O joão-de-barba-grisalha, porém, que habita apenas uma pequena área no norte, está mesmo em situação bem mais delicada, mas ainda encontra refúgio nas terras indígenas.

Juntando migalhas
Apesar de a expedição de Vale não requerer uma infra-estrutura cara, deu trabalho juntar o dinheiro necessário ("Pedi bolsa para tudo quanto é lugar."), mas com verbas de pesquisa dos EUA conseguiu fechar as contas. "Fui juntando migalhas mesmo: US$ 500 aqui, US$ 1.000 ali..."
Na hora de passar a sacola, ajudou o fato de Vale ser aluna de Stuart Pimm, um dos ecólogos mais respeitados dos EUA, que a orientou desde 2000.

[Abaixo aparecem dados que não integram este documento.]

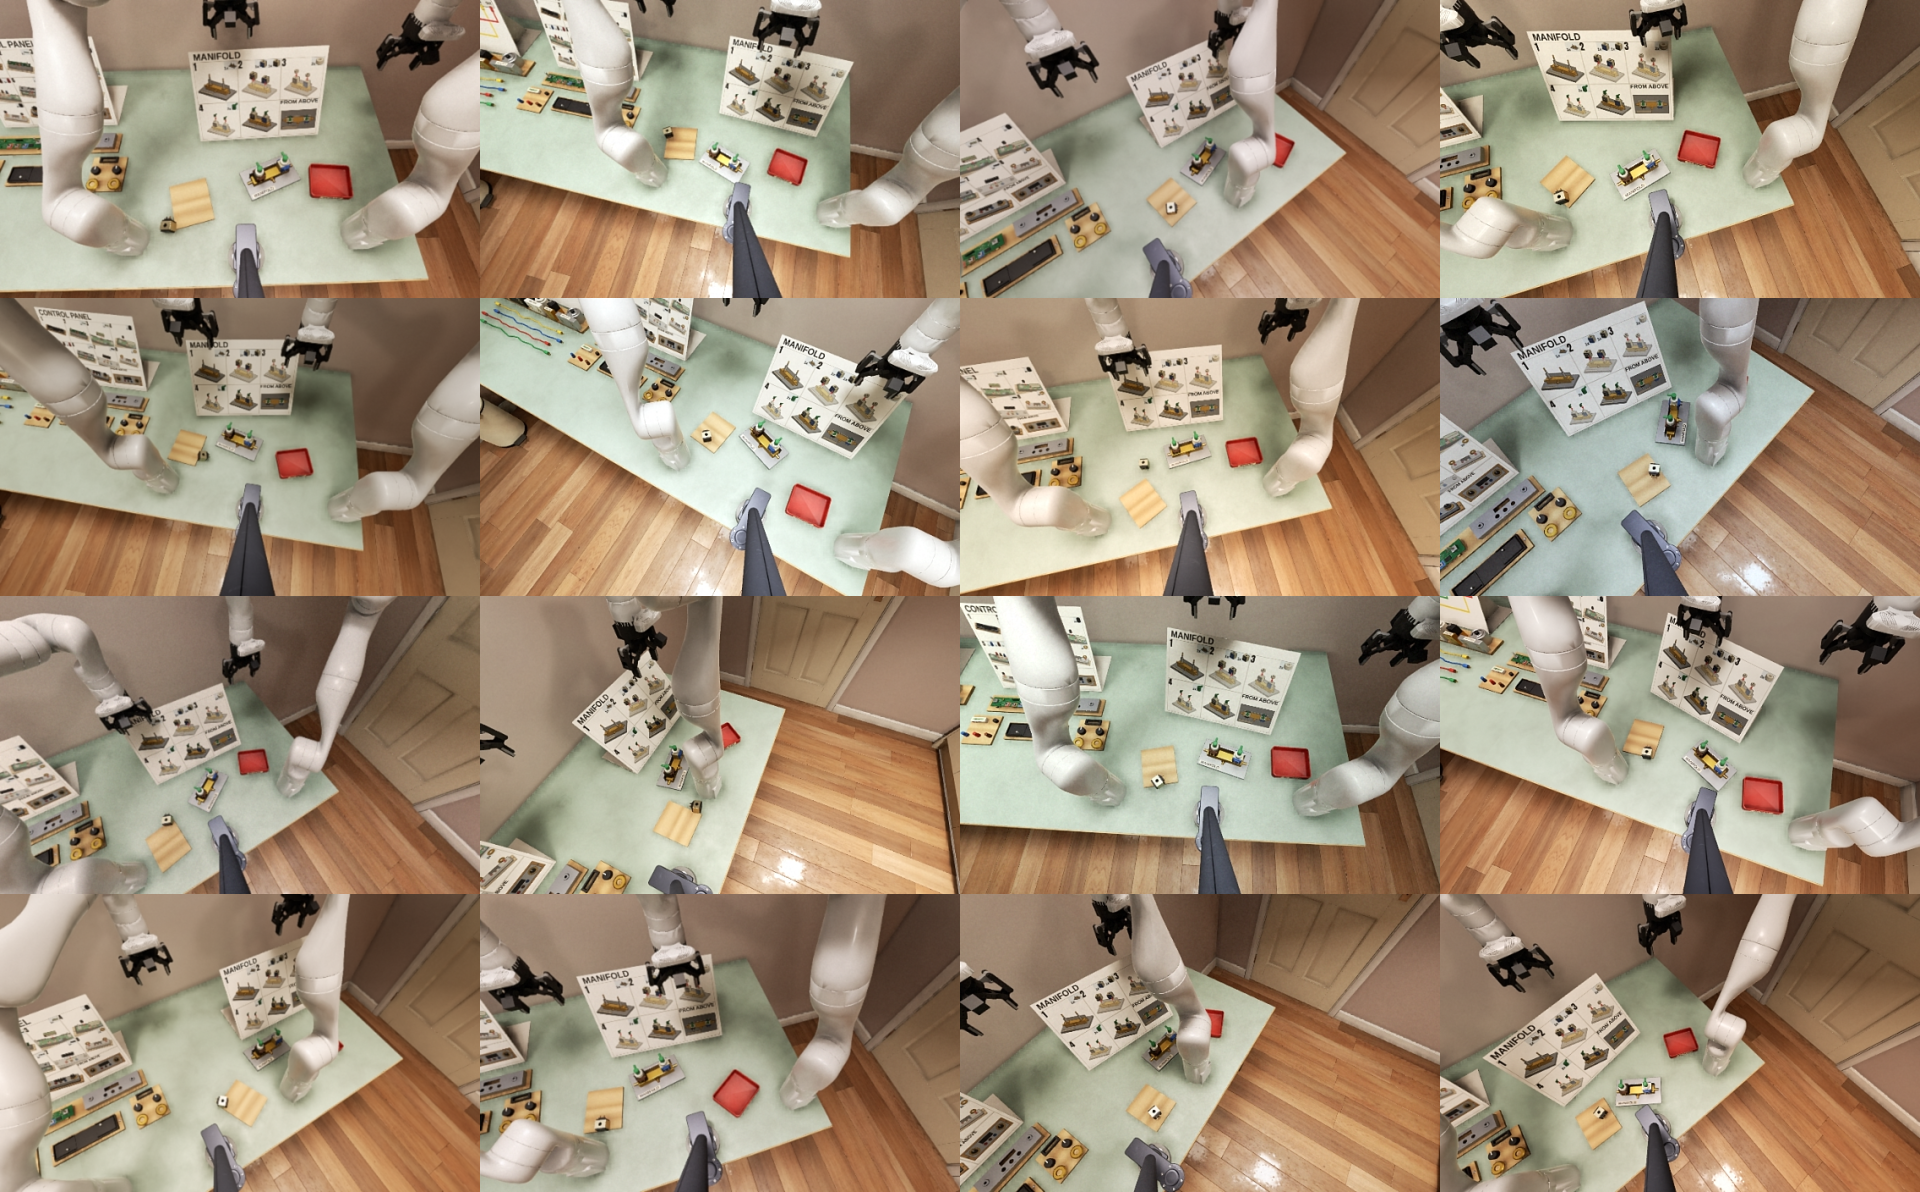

"Na época ele era professor na Universidade Columbia [em Nova York], e eu pedi que ele fosse meu orientador de mestrado", conta. "Eu fui na cara dura mesmo, não tinha nenhum contato nem nada. Ele disse que fazia dez anos que não orientava estudantes de mestrado -só doutorado-, mas no final eu o convenci e ele acabou topando."
Nascida na Argélia de pai paraense e mãe francesa, Vale, que diz gostar de "escalada" e "samba", deve voltar em breve ao Rio. "Em janeiro eu estou indo para o Laboratório de Ecologia de Aves da Uerj por dois anos, para fazer um estudo sobre a redistribuição das aves endêmicas da mata atlântica com o aquecimento global."